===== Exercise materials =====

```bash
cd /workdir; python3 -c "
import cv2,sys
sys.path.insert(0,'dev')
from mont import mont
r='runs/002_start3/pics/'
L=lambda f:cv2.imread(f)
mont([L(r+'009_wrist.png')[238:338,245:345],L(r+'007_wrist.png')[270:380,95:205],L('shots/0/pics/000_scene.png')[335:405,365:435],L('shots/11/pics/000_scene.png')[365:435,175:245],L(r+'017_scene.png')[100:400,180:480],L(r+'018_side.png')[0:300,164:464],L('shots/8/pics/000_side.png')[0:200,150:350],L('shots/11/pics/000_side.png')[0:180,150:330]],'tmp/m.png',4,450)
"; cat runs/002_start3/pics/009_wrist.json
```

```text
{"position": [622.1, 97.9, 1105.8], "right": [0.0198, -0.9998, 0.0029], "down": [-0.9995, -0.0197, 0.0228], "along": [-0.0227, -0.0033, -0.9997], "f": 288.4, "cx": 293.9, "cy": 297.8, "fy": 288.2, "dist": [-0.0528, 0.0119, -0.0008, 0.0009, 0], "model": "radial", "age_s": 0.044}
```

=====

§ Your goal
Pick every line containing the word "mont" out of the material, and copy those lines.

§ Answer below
from mont import mont
mont([L(r+'009_wrist.png')[238:338,245:345],L(r+'007_wrist.png')[270:380,95:205],L('shots/0/pics/000_scene.png')[335:405,365:435],L('shots/11/pics/000_scene.png')[365:435,175:245],L(r+'017_scene.png')[100:400,180:480],L(r+'018_side.png')[0:300,164:464],L('shots/8/pics/000_side.png')[0:200,150:350],L('shots/11/pics/000_side.png')[0:180,150:330]],'tmp/m.png',4,450)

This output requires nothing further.